Pašti, I. A., Gavrilov, N. M., Dobrota, A. S., Momčilović, M. Z., Stojmenović, M. D., Topalov, A. A., et al. (2015). The Effects of a Low-Level Boron, Phosphorus, and Nitrogen Doping on the Oxygen Reduction Activity of Ordered Mesoporous Carbons. Electrocatalysis, 6(6), 498-511. doi:10.1007/s12678-015-0271-0.

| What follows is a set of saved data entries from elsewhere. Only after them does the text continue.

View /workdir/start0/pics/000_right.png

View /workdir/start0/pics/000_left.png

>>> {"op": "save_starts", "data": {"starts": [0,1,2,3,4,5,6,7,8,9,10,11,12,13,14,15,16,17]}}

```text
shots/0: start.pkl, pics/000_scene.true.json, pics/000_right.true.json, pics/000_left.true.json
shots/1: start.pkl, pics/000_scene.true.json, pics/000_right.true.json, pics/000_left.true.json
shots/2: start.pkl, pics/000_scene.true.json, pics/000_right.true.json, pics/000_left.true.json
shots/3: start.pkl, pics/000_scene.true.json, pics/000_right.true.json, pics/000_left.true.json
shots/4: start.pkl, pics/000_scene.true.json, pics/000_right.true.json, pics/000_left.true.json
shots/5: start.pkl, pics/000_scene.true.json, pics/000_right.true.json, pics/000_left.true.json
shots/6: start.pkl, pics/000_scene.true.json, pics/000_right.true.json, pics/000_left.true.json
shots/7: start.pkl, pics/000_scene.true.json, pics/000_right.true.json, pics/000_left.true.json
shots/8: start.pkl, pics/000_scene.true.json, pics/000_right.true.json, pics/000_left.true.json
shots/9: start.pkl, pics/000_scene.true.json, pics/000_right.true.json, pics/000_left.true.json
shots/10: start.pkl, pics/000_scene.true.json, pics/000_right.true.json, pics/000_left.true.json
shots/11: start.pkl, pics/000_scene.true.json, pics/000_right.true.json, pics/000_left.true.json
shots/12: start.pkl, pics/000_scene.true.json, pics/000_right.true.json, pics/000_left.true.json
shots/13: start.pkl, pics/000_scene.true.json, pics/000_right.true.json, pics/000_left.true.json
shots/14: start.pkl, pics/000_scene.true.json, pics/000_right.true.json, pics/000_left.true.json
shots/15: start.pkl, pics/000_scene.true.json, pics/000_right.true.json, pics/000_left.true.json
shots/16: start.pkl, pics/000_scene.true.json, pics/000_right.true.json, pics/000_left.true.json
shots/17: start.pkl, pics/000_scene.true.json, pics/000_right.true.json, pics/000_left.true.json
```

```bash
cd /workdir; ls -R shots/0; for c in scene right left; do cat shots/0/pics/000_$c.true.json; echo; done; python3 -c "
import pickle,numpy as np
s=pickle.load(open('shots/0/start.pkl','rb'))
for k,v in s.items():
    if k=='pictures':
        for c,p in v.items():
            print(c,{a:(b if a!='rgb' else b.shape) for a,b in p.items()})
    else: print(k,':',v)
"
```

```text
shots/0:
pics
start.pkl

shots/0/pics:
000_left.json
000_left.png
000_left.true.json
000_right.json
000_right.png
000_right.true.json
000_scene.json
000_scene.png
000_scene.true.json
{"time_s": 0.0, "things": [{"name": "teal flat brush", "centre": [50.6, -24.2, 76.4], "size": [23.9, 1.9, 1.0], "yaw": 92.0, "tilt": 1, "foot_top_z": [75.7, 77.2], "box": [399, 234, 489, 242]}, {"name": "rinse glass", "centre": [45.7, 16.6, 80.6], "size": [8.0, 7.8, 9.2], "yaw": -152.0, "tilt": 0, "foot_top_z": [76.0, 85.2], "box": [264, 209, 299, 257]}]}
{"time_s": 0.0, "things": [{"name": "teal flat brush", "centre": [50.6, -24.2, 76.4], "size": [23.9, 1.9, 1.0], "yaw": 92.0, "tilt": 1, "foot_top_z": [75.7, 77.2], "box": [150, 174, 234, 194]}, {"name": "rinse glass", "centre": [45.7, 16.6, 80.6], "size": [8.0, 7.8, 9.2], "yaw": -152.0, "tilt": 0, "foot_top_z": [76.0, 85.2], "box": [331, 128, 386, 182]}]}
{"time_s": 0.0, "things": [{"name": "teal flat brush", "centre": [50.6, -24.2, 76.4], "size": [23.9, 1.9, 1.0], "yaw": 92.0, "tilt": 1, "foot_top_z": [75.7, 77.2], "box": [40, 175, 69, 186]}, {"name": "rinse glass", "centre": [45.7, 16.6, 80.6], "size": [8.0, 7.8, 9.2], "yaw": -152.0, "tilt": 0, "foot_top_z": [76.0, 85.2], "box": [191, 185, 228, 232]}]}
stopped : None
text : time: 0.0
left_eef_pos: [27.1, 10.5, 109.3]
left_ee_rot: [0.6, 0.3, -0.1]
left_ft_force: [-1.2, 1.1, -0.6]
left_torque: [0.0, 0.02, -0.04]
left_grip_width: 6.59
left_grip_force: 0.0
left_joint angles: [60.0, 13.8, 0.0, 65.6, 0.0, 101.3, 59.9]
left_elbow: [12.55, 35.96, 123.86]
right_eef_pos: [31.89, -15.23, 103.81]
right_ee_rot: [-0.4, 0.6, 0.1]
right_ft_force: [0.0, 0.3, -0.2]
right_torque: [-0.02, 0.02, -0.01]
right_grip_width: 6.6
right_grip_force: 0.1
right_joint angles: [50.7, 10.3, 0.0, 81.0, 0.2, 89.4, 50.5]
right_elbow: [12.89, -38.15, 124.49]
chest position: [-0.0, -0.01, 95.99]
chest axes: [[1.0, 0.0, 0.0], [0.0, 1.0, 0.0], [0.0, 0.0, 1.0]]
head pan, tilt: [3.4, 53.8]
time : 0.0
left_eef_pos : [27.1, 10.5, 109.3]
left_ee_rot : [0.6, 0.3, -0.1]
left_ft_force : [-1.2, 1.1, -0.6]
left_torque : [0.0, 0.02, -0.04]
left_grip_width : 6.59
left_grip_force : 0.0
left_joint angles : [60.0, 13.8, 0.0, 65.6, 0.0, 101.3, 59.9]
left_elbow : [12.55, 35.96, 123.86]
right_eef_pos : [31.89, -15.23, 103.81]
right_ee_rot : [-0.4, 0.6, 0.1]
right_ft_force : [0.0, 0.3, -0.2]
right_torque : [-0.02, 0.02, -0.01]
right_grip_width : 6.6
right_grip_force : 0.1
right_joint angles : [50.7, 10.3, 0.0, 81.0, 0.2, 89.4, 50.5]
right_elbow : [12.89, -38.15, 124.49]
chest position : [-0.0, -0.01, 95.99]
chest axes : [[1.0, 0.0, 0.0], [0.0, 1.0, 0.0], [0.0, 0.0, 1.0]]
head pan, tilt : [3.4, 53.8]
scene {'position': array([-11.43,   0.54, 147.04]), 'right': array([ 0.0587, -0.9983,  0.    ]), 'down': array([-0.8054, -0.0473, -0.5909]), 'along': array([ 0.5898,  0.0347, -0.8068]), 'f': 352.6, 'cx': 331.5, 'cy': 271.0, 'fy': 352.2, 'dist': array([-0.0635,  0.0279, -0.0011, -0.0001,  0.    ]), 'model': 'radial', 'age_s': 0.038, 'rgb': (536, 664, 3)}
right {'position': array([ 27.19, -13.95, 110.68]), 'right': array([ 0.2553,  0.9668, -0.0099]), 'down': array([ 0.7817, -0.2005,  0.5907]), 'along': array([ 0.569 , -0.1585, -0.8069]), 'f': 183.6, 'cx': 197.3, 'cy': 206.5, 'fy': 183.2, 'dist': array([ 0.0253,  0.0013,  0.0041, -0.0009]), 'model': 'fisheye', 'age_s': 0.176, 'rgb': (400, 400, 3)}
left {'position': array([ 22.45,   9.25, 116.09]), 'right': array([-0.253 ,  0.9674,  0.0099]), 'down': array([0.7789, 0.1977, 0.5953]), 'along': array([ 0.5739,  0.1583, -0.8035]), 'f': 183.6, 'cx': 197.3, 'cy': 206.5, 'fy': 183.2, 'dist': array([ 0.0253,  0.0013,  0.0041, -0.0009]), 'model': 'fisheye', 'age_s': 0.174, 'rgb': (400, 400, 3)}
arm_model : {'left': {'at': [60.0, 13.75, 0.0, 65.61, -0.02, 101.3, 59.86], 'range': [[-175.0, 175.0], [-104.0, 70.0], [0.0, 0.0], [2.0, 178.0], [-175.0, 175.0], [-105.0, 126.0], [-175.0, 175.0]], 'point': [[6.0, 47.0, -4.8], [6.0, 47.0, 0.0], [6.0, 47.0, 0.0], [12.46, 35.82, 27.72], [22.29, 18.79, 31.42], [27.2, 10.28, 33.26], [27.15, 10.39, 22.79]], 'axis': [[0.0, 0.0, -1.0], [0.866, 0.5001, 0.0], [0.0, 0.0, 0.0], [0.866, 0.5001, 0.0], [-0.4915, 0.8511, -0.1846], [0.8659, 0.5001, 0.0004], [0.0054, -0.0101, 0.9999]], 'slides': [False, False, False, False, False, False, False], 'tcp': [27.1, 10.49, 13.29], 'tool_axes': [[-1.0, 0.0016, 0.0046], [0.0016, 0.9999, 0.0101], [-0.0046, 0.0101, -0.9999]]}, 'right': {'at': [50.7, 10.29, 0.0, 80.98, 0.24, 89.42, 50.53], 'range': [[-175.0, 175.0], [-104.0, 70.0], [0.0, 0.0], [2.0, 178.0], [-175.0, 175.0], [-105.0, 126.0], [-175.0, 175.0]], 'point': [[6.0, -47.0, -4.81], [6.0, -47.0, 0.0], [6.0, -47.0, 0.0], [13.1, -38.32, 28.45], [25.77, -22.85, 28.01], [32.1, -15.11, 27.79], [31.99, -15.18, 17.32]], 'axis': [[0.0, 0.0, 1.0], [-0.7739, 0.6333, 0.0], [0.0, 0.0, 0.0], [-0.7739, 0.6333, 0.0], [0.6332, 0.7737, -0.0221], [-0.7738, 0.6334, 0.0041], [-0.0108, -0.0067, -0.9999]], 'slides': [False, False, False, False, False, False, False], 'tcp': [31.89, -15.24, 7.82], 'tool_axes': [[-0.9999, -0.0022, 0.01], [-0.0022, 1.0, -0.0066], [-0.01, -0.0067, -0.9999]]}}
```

Cite as: https://hdl.handle.net/11858/00-001M-0000-002A-552A-0
Abstract
In order to elucidate the role of B, N, and P dopants in carbon materials on the kinetics of oxygen reduction reaction (ORR) and to provide a fair comparison of the effects of each dopant, a series of ordered mesoporous carbons (OMCs) with low concentration of heteroatoms (< 1 at%) has been prepared. Doped OMCs were characterized using X-ray photoelectron spectroscopy (XPS), inductively coupled plasma optical emission spectroscopy (ICP-OES), Raman spectroscopy, X-ray powder diffraction (XRD), and N-2 physisorption measurements. Comparative study of the ORR activity of these materials in alkaline solution was performed using rotating disk electrode voltammetry. The experiments evidenced that, compared to non-doped OMC, charge transfer kinetics was improved independently on the nature of the heteroatom. The decrease of the ORR overvoltage and the increase of the mass activity upon doping are similar for B and P and less prominent for N. On the other hand, OMCs doped with low levels of B and N were found to be selective for O-2 reduction to peroxide, while for P-doped OMCs, the apparent number of electrons consumed per O-2 molecule was up to 3.1. Experimental measurements were complemented by density functional theory (DFT) calculations.